The symmetric group on three letters works. Let $a,b,c$ be the three transpositions. Conjugate any one by any other and you get the third. Now choose any topological group that contains a copy of $S_3$ . For instance $SO(3)$. Where the three elements can be seen as rotations by 180 degrees around three axes lying in the plane, where each pair makes an angle of 120 degrees at the origin.

• I think the object you are studying is a quandle. You are finding the quandle associated with three colorings of knots. – Charlie Frohman Dec 26 '13 at 10:57
• Yes, you are right, I am trying to find a topological group associated with three colorings of knots. – user113715 Dec 30 '13 at 8:49

This is too long to be a comment.

Let $O(2)$ be $2\times 2$ matrices $A$ with real entries so that $$AA^t=\begin{pmatrix} 1 & 0 \\ 0 & 1 \end{pmatrix}.$$

Notice it's just the group of orthogonal $2\times 2$ matrices. Topologically it is the disjoint union of two circles. Any matrix in $A\in O(2)$ has $det(A)=\pm 1$ since $1=det(AA^t)=det(A)det(A^t)=det(A)^2$. This corresponds to the fact that $O(2)$ has two connected components, each homeomorphic to a circle. The first component is made up of rotations, and consists of the matrices with determinant $1$. The identification with the circle is via the angle of rotation.

The second component is made up of reflections in lines through the origin and is made up of matrices of determinant $-1$. The identification of the second component with a circle is more tenuous, as a reflection in a line through the origin fixes two antipodal points on the circle. However the quotient space from the circle coming from the equivalence relation that identifies antipodal points is still a circle. So the identification is via the pair of fixed points of the reflection.

The component made up of reflections is closed under conjugation, so it is a quandle. It contains any quandle corresponding to any dihedral group, so it contains all the quandles corresponding to knot coloring, no matter how many colors you use.

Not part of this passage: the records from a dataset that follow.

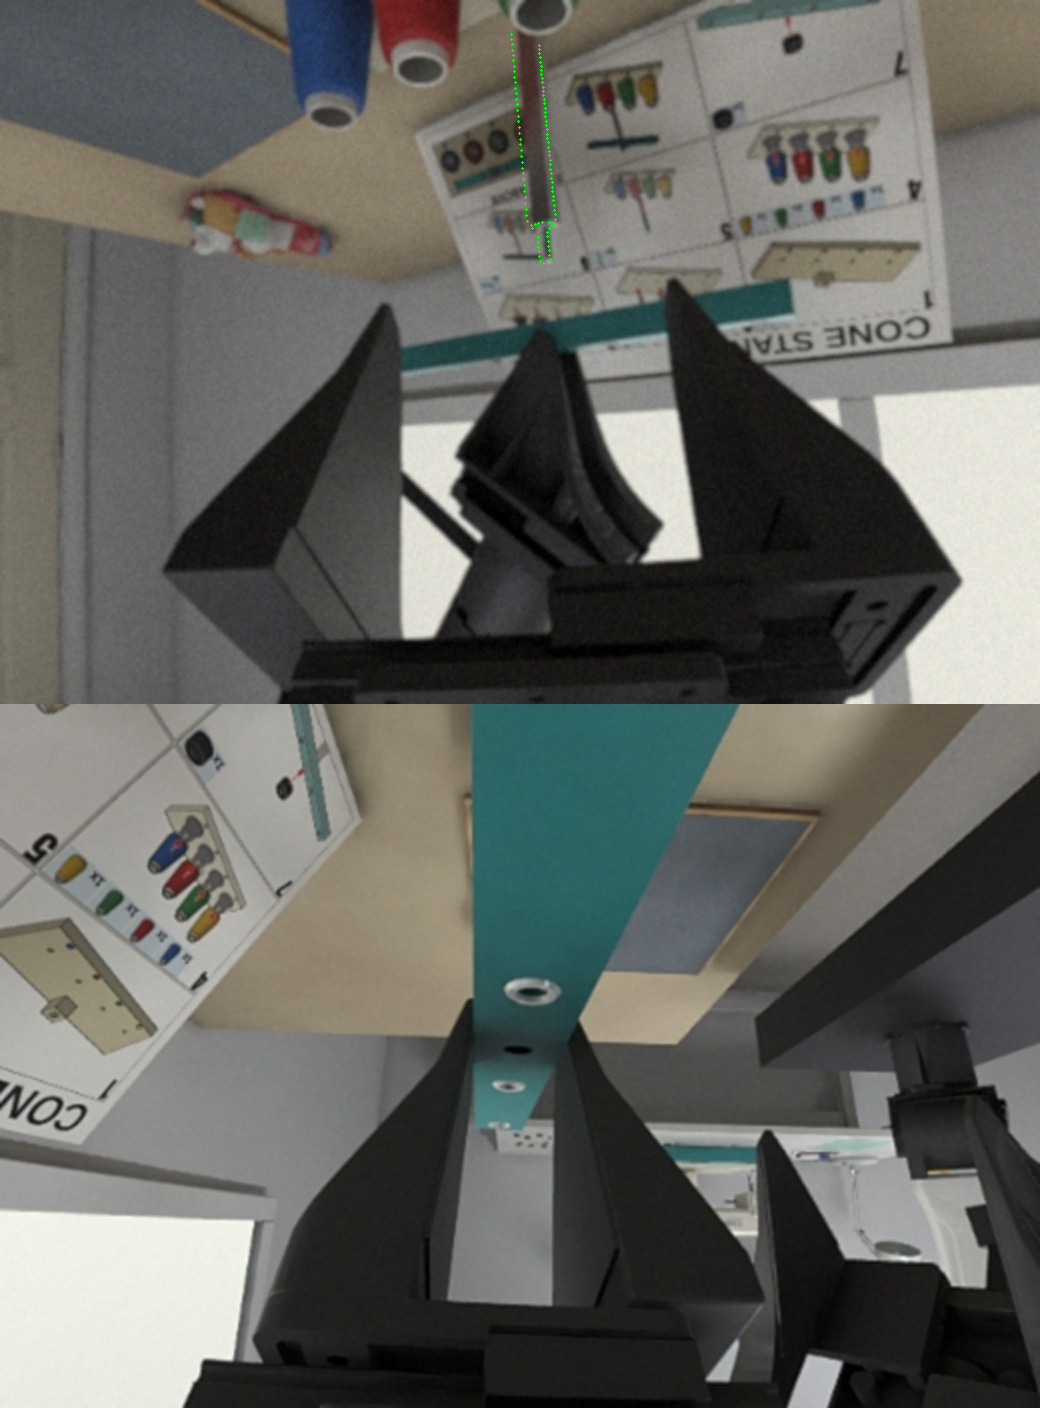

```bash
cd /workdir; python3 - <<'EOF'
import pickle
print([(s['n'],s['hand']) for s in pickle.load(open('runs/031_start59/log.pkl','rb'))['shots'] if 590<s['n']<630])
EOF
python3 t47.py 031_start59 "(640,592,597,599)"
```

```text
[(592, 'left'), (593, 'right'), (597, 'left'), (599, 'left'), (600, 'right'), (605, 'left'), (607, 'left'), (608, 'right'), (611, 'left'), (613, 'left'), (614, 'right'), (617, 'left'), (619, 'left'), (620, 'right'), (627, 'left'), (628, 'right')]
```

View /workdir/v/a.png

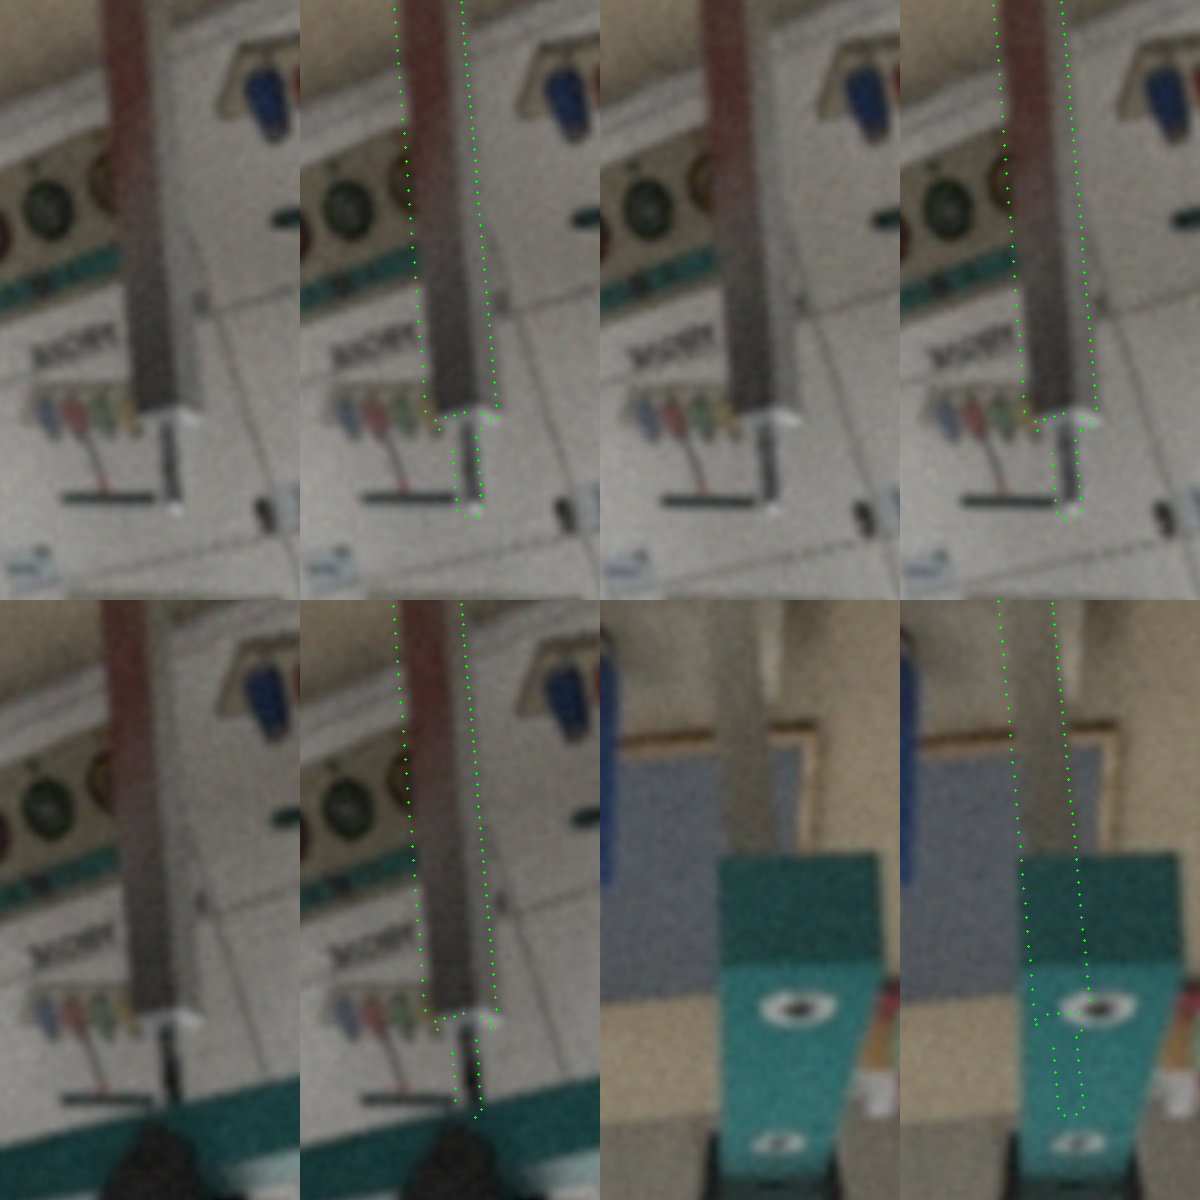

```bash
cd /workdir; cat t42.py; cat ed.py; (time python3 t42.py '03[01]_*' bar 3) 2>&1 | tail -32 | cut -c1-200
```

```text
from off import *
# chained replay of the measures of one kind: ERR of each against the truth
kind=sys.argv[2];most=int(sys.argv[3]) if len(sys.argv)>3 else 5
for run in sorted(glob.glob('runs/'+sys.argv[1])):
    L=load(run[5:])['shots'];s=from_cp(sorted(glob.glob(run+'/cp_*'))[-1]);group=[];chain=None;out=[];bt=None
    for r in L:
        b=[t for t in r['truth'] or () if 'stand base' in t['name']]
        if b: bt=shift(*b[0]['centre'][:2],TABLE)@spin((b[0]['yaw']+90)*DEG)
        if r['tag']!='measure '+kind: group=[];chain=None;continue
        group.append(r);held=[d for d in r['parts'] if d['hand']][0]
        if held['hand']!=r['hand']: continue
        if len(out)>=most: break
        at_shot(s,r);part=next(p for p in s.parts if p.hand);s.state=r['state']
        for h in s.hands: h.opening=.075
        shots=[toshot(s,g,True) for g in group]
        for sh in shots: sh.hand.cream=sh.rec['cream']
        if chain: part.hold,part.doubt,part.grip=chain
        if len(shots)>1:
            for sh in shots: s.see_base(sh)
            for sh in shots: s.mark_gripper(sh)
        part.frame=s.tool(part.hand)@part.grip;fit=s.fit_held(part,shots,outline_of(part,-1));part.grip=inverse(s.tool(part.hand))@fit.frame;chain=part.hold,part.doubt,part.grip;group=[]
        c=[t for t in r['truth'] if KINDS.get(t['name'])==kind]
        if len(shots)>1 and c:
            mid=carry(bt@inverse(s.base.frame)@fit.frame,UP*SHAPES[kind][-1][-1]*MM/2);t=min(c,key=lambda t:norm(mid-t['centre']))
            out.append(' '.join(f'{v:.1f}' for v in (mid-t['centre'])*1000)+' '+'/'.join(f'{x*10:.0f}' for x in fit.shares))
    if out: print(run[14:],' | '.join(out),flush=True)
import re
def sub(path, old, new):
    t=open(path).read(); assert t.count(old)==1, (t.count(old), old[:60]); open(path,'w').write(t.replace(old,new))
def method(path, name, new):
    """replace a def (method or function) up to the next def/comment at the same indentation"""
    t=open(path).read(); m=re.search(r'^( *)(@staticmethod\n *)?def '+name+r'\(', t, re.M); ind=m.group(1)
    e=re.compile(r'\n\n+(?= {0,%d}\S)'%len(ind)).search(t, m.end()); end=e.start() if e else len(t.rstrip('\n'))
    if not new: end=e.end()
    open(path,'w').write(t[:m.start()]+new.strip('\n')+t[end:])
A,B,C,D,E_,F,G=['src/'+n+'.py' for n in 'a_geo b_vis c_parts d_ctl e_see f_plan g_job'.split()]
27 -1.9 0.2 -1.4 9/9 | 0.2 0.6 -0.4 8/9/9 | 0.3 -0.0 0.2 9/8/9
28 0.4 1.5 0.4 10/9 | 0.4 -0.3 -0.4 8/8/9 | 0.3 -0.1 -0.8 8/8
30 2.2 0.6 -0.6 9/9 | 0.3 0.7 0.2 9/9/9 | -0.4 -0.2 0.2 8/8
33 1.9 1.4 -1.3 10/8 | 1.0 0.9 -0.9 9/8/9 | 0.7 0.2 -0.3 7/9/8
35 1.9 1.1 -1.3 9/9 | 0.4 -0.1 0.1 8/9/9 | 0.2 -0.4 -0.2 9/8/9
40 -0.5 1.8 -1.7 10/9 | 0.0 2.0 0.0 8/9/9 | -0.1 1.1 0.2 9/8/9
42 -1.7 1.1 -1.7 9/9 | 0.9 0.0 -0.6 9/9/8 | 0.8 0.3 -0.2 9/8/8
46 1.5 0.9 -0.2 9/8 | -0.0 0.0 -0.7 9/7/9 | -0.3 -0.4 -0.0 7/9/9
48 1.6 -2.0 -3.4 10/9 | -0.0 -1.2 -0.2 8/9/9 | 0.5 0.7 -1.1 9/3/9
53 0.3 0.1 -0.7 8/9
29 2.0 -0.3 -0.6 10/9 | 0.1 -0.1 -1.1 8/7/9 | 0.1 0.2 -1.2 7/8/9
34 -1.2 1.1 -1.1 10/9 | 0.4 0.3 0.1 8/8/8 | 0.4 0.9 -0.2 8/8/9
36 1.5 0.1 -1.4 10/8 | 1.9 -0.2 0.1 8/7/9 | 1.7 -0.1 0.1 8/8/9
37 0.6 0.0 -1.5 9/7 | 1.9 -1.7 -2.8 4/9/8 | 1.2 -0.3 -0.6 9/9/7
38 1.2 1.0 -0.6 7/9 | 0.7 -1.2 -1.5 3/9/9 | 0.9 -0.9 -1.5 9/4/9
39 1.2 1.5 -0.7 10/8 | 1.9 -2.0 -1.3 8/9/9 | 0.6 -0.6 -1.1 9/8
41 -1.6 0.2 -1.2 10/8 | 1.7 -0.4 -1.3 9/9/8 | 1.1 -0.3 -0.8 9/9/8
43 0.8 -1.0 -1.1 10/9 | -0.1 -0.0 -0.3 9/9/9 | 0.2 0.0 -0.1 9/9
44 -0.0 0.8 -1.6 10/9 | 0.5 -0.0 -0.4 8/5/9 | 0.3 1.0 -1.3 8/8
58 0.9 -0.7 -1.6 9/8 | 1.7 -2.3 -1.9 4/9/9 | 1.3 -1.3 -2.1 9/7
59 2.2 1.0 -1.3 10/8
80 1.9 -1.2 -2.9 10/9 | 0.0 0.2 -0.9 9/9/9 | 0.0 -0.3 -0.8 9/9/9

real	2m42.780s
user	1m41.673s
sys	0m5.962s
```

So maybe $O(2)$ is the Lie group associated to knot coloring.

Notice also that this subsumes the other answer I gave because the maps of $\mathbb{R}^3$ that I gave above preserve the $xy$-plane and induce elements of this quandle.

• Thank you so much for your contributions. I am thinking also of R^3 where the operator is the cross-product and the elements are the x-, y-, and z- axes (using the full axes removes the +/- orientation). – user113715 Dec 26 '13 at 19:13
• I am worried that the crossproduct of two elements of the the same line is zero. The set lines through the origin in $\mathbb{R}^3$ is $\mathbb{R}P(2)$, the projective plane. The geodesics are the subsets that are the images of planes through the origin. For each point in $l\in \mathbb{R}P(2)$ there is $I_{l}:\mathbb{R}P(2)\rightarrow \mathbb{R}P(2)$ that fixes the point and maps each geodesic through that point into itself, but reversing direction. Those maps form a quandle. See David Joyce's original paper on quandles. – Charlie Frohman Dec 27 '13 at 11:23

I also think O2 is a topological group associated to a dihederal quandle Rn for prime number n. From your idea, I also get another topological space which is associated to the dihederal quandle: the real projective plane RP^2. Unless RP2 is not a topological group, but it is a quandle. Let u and v be two vectors in RP2, then u*v is a vector obtained by reflecting u about v through the origin. (RP^2,*) is a quandle. Now we can embed dihederal quandles of prime order into any great circle on S^2, and then identify the antipodal points.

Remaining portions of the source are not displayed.